Convergence of Collatz sequences
I don't know if this has been studied, but I can partly explain it.
Write $f(n)$ for the Collatz rule. Consider the binary representation of $n$. If it ends in a 0-bit followed by exactly $t$ 1-bits with $t>1$, i.e. $n=a2^{t+1}+2^t-1$ with $a\ge 0$, then $$ \begin{align} f(f(n-1)) & = f(a2^t+2^{t-1}-1) & = (3a+1)2^t+2^{t-1}-2 \\ f(f(n)) & = f((3a+1)2^{t+1}+2^t-2) & = (3a+1)2^t+2^{t-1}-1 \end{align} $$ That is, $f(f(n))-1=f(f(n-1))$ and $f(f(n))$ ends in a 0-bit followed by exactly $(t-1)$ 1-bits.
If we write $\langle a,t \rangle$ for $a2^{t+1}+2^t-1$ then we have the rule $f(f(\langle a,t \rangle)) = \langle 3a+1,t-1 \rangle$ when $t>1$. Note that this changes the parity of both parts $a\to 3a+1$ and $t\to t-1$. Using this notation your example starting with 351 goes: $$ 351=\langle 5,5 \rangle \to 527=\langle 16,4 \rangle \to \langle 49,3 \rangle \to \langle 148,2 \rangle \to \langle 445,1 \rangle = 1781 $$ where each arrow is applying $f$ twice.
Finally, if $n=8k+5$ then $$ \begin{align} f(f(f(n-1))) & = f(2k+1) & = 6k+4 \\ f(f(f(n))) & = f(f(24k+16)) & = 6k+4 \end{align} $$ so the sequences starting with $n$ and $n-1$ converge after 3 steps.

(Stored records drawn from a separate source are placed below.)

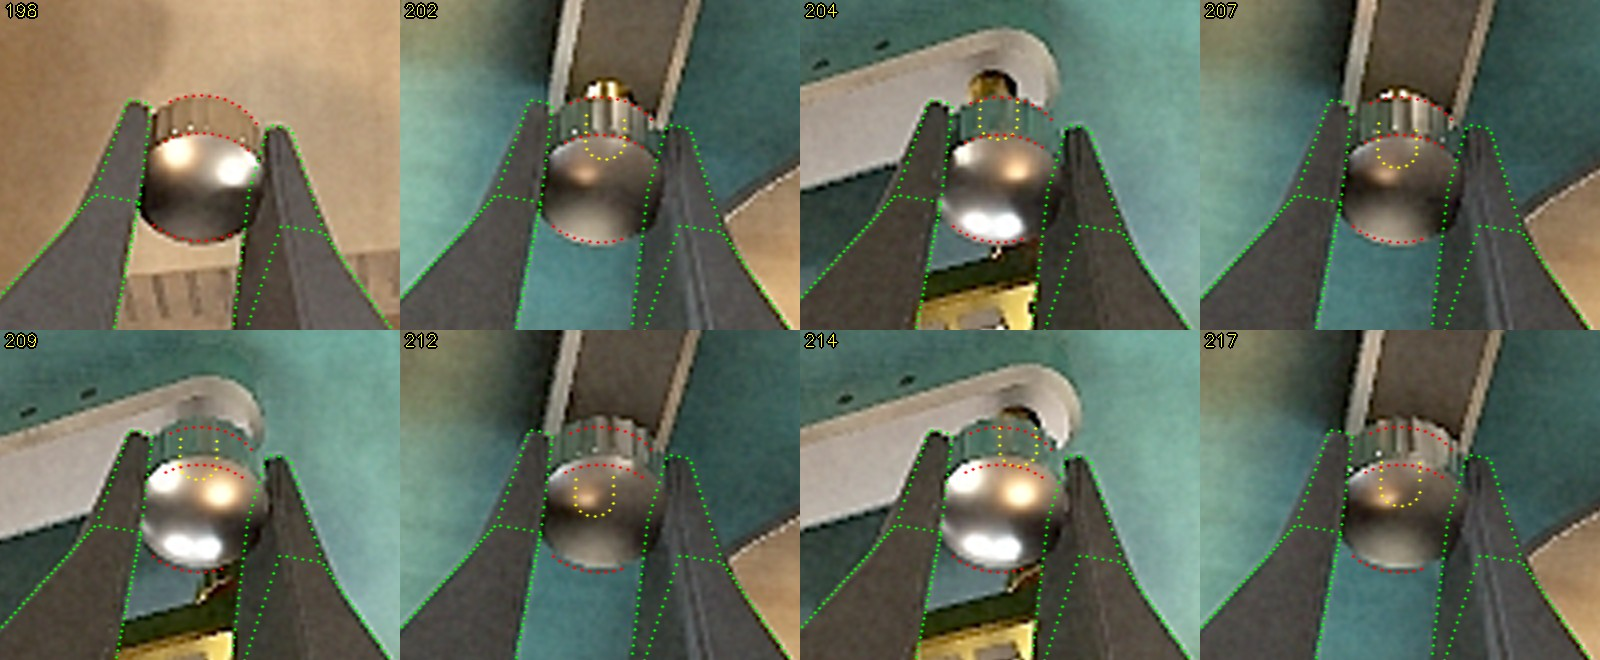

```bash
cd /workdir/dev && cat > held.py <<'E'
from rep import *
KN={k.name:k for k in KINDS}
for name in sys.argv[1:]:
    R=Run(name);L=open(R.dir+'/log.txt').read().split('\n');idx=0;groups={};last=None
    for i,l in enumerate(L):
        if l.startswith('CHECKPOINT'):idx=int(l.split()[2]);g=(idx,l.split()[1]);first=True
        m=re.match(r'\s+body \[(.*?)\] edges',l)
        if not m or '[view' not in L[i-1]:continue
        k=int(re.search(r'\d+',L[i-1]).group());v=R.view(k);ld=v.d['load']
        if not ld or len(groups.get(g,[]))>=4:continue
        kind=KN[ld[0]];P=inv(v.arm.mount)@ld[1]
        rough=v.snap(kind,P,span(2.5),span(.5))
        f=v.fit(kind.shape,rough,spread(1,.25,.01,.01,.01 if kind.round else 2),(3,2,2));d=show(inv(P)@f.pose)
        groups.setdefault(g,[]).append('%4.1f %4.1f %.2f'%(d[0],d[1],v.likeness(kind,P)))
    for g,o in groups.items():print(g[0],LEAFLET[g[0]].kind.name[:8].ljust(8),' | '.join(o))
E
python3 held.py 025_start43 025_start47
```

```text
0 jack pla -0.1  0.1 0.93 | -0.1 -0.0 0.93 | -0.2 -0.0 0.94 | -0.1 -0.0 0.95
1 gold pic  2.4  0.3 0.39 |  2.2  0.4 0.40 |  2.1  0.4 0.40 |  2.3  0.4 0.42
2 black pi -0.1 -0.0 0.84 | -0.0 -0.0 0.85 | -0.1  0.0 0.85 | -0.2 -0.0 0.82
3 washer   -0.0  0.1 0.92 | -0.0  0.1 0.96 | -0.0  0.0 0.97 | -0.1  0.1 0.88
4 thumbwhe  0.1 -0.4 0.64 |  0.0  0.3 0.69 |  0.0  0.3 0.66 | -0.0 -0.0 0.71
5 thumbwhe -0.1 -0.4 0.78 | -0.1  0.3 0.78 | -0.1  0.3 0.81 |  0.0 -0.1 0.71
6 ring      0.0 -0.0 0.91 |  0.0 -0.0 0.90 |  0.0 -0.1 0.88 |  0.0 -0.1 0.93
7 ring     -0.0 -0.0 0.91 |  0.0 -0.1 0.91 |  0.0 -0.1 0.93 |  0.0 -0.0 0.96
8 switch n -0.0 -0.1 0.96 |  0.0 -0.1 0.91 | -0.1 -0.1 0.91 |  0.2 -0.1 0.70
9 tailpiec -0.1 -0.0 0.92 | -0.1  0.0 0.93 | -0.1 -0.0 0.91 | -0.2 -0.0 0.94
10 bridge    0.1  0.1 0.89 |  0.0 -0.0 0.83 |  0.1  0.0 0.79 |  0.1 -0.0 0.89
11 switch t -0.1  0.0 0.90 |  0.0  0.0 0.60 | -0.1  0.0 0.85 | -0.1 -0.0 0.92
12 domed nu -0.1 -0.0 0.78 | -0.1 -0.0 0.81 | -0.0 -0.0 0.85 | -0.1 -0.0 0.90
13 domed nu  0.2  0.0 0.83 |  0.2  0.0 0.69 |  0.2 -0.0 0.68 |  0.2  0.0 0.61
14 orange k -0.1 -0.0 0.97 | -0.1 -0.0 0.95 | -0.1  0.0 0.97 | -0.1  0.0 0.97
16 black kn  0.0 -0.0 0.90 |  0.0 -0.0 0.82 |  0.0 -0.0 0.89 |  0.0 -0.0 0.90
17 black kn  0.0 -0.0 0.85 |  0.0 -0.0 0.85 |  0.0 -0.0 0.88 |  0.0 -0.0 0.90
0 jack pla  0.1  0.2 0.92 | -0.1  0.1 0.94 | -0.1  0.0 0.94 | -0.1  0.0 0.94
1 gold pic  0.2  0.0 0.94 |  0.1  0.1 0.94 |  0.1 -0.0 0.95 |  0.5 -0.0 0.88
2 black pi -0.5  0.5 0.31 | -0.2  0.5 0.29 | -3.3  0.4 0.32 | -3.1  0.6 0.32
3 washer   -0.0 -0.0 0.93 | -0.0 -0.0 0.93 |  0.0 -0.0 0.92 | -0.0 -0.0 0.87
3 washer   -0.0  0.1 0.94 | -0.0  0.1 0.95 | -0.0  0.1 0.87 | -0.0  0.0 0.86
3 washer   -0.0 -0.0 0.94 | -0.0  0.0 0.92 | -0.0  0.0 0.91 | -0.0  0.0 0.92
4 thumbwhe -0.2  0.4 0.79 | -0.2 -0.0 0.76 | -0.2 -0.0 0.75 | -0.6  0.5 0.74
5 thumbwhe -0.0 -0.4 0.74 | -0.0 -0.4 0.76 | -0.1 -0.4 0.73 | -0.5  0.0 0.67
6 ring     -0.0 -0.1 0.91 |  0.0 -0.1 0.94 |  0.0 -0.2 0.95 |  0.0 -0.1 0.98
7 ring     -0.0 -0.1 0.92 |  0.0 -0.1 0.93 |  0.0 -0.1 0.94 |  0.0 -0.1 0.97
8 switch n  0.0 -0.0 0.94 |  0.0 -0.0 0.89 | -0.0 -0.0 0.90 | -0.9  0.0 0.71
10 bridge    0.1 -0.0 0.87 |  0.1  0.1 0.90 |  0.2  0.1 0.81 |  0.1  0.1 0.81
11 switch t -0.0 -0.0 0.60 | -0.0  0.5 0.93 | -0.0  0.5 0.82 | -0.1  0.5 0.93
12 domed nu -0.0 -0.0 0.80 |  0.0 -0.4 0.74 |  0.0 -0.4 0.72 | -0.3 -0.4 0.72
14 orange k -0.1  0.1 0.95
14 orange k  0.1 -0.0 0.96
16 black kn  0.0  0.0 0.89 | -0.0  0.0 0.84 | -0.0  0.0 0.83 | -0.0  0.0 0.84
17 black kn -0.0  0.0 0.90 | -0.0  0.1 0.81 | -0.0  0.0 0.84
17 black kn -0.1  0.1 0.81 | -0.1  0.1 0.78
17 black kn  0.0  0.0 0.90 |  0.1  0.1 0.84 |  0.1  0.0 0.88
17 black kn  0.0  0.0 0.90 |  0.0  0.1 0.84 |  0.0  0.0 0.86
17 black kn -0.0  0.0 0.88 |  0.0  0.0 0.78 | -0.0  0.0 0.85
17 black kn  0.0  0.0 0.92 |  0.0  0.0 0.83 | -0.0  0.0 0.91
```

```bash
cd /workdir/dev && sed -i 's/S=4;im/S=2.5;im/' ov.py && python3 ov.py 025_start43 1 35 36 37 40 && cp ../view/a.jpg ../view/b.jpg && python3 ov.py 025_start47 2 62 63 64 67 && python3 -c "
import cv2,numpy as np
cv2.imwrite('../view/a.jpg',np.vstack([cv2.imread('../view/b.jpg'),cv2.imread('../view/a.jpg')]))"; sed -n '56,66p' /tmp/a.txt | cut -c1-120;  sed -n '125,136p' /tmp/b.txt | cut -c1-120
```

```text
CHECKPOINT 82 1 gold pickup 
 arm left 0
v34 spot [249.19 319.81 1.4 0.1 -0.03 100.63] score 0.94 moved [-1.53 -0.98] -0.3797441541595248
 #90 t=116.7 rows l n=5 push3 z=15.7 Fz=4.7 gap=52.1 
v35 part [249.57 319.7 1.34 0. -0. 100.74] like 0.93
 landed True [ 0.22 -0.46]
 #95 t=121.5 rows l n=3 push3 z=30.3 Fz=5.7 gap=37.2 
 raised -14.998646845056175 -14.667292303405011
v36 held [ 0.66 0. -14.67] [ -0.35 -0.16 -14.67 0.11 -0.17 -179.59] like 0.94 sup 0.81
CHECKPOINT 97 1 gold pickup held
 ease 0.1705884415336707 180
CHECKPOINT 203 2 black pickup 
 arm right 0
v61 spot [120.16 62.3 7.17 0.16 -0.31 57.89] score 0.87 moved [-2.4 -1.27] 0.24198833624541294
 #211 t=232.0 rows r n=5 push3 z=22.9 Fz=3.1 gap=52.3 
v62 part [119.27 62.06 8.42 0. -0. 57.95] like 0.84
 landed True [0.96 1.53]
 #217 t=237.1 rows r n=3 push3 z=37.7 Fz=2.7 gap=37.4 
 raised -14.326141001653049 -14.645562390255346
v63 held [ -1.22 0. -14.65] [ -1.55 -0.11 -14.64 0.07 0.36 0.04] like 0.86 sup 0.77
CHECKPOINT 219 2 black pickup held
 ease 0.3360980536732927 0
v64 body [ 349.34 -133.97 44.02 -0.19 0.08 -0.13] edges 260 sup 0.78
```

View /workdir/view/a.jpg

Now $n=8k+5=\langle 2k+1,1\rangle$, so if we start with $\langle a_1,t \rangle \to \langle a_2,t-1 \rangle \to \cdots$ and arrive at $\langle a_t,1 \rangle$ with $a_t$ odd, then the series converges after 3 more $f$-steps. Since the $a_i$ have alternating parity, this will happen if we start with any $a_1\equiv t \pmod{2}$.
In summary: For any $a\equiv t \pmod{2}$ with $a\ge 0$ and $t>1$ let $n=a2^{t+1}+2^t-1$. Then $f^c(n)=f^c(n-1)$ where $c=2(t-1)+3$ (and this is the smallest value of $c$ for which they match).
This is sufficient to generate examples of converging sequences. e.g. let $a=1001,t=3$ then $n=16023$ and the sequences go: $$ \begin{array}{llll} 16022,8011, & 24034, 12017, & 36052, 18026, 9013, & 27040,\ldots \\ 16023,48070, & 24035, 72106, & 36053, 108160, 54080, & 27040,\ldots \end{array} $$
However, there are other possibilities, as your 237,238 example shows. That particular case can be explained by observing that if $n=4k+2$ then $f^3(n)=3k+2=f^3(n-1)+1$. Here $f^3(238)=179=\langle 22,2\rangle$. In general we can get to $\langle 3m+1,2 \rangle = f^3(32m+14)$. You should be able to generate other rules like this by trying to solve $f^c(n)=f^c(n-1)+1$ for small $c$.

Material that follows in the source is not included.